I looked back, feeling an odd combination of admiration, attraction, and shame. I took a big swallow of the Laphroaig, finishing it. I refreshed her glass, then mine.
“You’re lucky,” I said, after a moment.
She blinked. “What?”
I closed my eyes and rubbed my temples for a moment. “To believe in something the way you do…” I opened my eyes. “Christ, I can’t imagine it.”
There was a long pause. Then she said, “It doesn’t feel lucky.”
“No, I’m sure it doesn’t. I used the wrong word. I should have said ‘fortunate.’ It’s not the same thing.”
I rubbed my temples again. “I’m sorry I said what I said. That you shouldn’t bother. Over the years, I’ve developed the habit of… preempting betrayal. Of thinking that the possibility of betrayal, and defending against it, is paramount. And maybe that’s true for me. But it shouldn’t be true for everyone. It shouldn’t be true for someone like you.”
For a few moments, neither of us spoke. Then she asked, “What are you thinking?”
I waited a second, then said, “That I like the way you use your hands when you talk.” Telling her part of it.

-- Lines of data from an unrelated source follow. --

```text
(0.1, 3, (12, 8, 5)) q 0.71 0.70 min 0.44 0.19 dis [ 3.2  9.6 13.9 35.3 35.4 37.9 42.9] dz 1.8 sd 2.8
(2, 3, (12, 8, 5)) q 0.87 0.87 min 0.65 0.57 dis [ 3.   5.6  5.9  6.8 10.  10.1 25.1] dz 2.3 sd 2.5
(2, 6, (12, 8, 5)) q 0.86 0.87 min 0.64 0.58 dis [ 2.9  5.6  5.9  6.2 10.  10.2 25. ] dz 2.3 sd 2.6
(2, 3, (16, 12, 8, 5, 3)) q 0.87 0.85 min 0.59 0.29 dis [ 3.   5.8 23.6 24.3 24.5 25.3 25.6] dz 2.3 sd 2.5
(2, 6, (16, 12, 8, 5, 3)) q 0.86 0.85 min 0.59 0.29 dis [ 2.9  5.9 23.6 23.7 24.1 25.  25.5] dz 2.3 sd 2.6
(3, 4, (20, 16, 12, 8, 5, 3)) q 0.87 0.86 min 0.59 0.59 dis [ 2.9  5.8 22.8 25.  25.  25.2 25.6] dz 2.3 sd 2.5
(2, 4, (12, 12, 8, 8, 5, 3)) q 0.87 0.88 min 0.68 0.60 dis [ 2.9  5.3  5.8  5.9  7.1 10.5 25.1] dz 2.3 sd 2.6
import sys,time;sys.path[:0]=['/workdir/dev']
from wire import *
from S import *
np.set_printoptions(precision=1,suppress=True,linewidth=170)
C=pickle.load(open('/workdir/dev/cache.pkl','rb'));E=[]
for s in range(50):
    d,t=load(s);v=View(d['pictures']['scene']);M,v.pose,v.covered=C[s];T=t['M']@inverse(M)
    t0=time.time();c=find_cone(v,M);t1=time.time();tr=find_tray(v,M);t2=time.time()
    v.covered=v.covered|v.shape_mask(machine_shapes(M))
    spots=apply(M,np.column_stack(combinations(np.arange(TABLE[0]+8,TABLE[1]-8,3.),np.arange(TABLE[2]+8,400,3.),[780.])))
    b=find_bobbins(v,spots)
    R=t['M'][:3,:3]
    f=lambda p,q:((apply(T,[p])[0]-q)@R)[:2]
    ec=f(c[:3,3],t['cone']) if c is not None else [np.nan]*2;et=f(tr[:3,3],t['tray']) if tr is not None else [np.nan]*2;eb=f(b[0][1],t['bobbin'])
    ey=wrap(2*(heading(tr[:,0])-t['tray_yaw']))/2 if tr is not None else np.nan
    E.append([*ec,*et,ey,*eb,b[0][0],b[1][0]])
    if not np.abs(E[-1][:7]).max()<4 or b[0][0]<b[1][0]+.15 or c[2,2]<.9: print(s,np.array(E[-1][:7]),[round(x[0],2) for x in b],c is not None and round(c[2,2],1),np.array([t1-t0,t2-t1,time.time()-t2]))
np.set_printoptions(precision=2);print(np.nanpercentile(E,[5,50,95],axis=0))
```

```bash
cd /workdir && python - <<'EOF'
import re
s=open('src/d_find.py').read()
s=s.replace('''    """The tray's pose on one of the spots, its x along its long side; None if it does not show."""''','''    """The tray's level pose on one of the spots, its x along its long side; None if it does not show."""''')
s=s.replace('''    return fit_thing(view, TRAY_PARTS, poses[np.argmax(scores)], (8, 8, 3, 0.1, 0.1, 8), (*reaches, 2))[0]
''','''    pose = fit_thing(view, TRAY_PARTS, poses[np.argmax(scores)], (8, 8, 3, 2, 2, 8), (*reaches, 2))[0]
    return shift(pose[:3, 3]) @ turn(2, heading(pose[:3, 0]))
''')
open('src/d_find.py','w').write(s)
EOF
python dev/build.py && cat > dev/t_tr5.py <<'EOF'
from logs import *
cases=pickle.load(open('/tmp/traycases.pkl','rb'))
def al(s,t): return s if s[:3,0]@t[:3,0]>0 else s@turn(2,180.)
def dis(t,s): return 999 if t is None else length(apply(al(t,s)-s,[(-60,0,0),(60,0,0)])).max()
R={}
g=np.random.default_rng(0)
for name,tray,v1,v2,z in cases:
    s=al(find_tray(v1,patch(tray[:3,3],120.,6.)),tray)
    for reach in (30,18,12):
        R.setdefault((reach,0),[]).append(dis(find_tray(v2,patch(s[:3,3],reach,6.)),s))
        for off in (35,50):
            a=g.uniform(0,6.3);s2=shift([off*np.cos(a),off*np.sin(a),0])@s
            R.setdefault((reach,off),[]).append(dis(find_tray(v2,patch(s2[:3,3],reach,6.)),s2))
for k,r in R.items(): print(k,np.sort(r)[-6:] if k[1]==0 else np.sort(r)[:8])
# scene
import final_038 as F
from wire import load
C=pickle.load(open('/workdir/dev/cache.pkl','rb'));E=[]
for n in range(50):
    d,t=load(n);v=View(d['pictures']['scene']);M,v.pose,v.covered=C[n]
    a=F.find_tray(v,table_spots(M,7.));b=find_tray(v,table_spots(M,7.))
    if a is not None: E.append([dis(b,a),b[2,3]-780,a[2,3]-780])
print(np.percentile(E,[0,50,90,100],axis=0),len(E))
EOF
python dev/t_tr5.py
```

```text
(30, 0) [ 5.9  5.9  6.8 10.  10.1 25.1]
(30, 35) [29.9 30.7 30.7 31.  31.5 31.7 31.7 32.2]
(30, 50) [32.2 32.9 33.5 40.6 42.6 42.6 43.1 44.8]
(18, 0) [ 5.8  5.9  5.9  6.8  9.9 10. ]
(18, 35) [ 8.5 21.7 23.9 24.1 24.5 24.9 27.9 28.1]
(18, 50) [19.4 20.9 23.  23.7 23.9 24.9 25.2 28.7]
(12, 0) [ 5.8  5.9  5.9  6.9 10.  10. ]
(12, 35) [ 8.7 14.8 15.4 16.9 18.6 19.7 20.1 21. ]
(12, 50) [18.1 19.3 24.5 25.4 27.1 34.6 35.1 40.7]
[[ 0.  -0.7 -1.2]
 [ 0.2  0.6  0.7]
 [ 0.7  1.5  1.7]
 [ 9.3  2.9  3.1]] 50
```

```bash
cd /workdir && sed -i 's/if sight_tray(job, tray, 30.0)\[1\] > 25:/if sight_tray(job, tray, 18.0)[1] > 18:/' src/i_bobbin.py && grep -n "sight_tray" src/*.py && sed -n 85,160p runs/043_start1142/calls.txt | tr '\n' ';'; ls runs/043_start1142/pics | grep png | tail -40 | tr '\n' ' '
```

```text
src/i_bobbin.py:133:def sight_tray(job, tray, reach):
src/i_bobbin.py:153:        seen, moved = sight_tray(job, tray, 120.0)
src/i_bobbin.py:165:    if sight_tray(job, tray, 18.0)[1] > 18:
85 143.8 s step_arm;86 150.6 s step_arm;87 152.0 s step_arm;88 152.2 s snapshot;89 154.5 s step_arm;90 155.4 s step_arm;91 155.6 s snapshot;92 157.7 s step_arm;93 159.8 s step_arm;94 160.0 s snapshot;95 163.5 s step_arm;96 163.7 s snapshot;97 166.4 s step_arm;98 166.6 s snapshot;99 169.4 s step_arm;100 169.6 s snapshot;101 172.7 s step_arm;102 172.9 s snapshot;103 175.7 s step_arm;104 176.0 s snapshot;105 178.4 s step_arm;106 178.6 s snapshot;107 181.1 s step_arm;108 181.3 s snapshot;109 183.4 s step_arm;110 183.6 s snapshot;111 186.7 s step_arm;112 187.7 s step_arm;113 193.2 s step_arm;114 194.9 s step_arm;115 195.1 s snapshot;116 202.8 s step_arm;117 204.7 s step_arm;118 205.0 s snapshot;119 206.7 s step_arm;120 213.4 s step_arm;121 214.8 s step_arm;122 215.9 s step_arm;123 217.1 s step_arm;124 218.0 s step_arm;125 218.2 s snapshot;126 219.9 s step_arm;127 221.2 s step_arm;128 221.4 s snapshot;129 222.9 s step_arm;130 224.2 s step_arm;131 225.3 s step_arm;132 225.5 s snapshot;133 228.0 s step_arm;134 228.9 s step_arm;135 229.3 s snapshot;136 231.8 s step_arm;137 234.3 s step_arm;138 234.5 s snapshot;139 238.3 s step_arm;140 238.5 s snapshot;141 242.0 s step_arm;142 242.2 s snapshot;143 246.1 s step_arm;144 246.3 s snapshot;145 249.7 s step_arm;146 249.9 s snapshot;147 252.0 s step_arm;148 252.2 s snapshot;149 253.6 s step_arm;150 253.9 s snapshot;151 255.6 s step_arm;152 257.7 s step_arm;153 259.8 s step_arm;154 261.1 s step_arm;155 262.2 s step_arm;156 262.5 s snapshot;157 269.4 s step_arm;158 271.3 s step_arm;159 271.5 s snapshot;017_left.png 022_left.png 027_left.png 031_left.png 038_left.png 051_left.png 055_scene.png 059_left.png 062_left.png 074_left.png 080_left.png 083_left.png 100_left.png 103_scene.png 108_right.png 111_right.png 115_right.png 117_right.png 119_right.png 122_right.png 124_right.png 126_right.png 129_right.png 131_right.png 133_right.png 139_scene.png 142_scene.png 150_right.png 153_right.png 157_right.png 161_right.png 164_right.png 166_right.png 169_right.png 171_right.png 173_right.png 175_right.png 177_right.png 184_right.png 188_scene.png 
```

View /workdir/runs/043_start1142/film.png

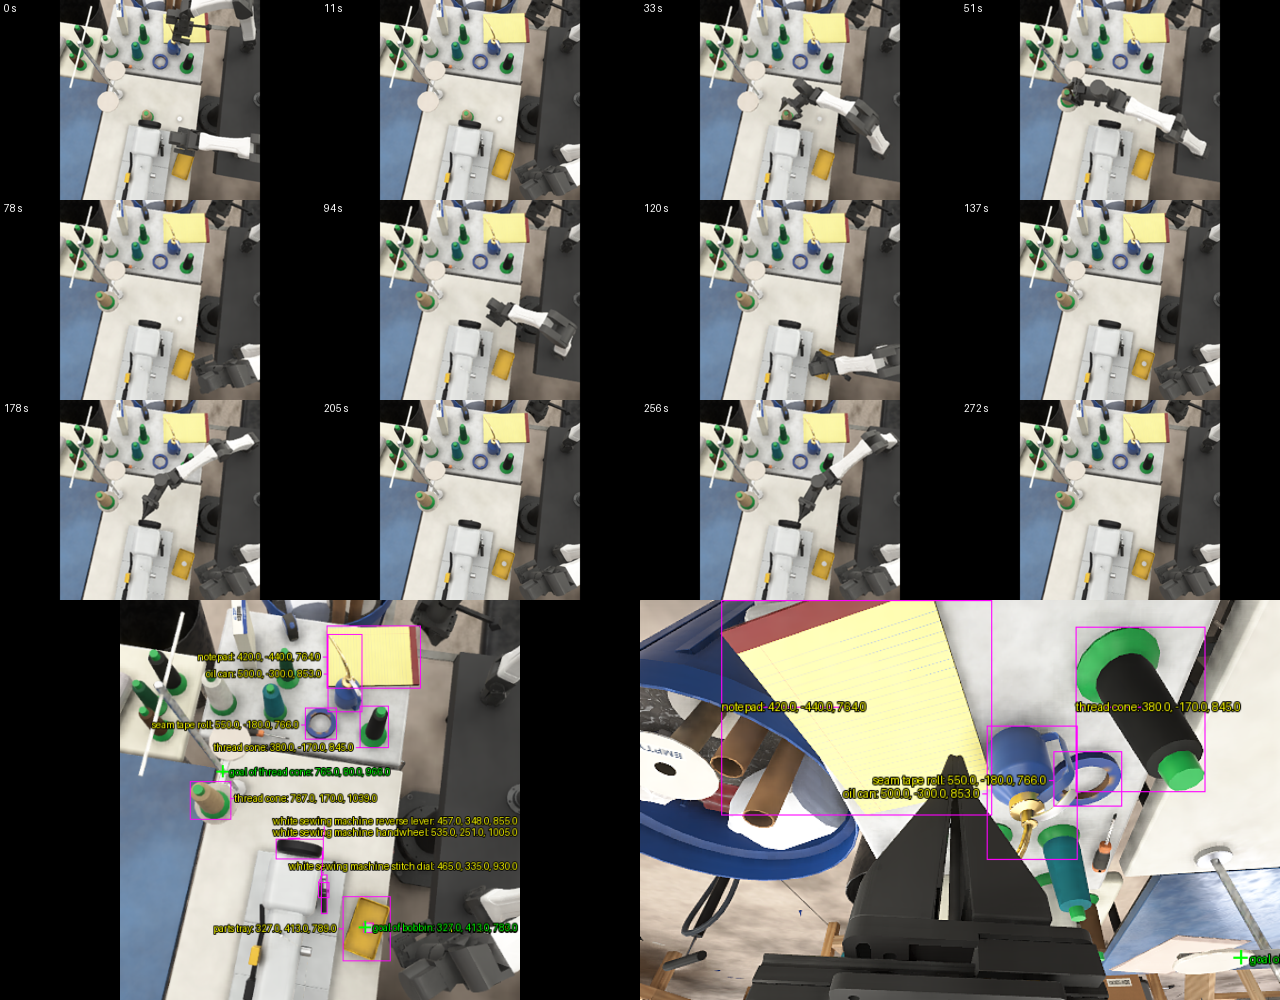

She glanced down at her hands for a second, as though checking to see whether they were doing something right then, and laughed quietly. “I don’t usually do that. You pissed me off.”
“You weren’t only doing it when you were pissed.”
“Oh. Well, I do it when I forget myself.”
“When does that happen?”
“Rarely.”
“You should do it more often.”
“It’s dangerous.”
“Why?”
“You know why. You have to protect yourself.”
Her expression was so neutral that I knew she had to be consciously controlling it. She took a sip of the Laphroaig and asked, “And you? What do you do?”
“I don’t get close.”
“I told you, I don’t have that luxury.”
I looked at her and said, “I’ve never thought of it as a luxury.”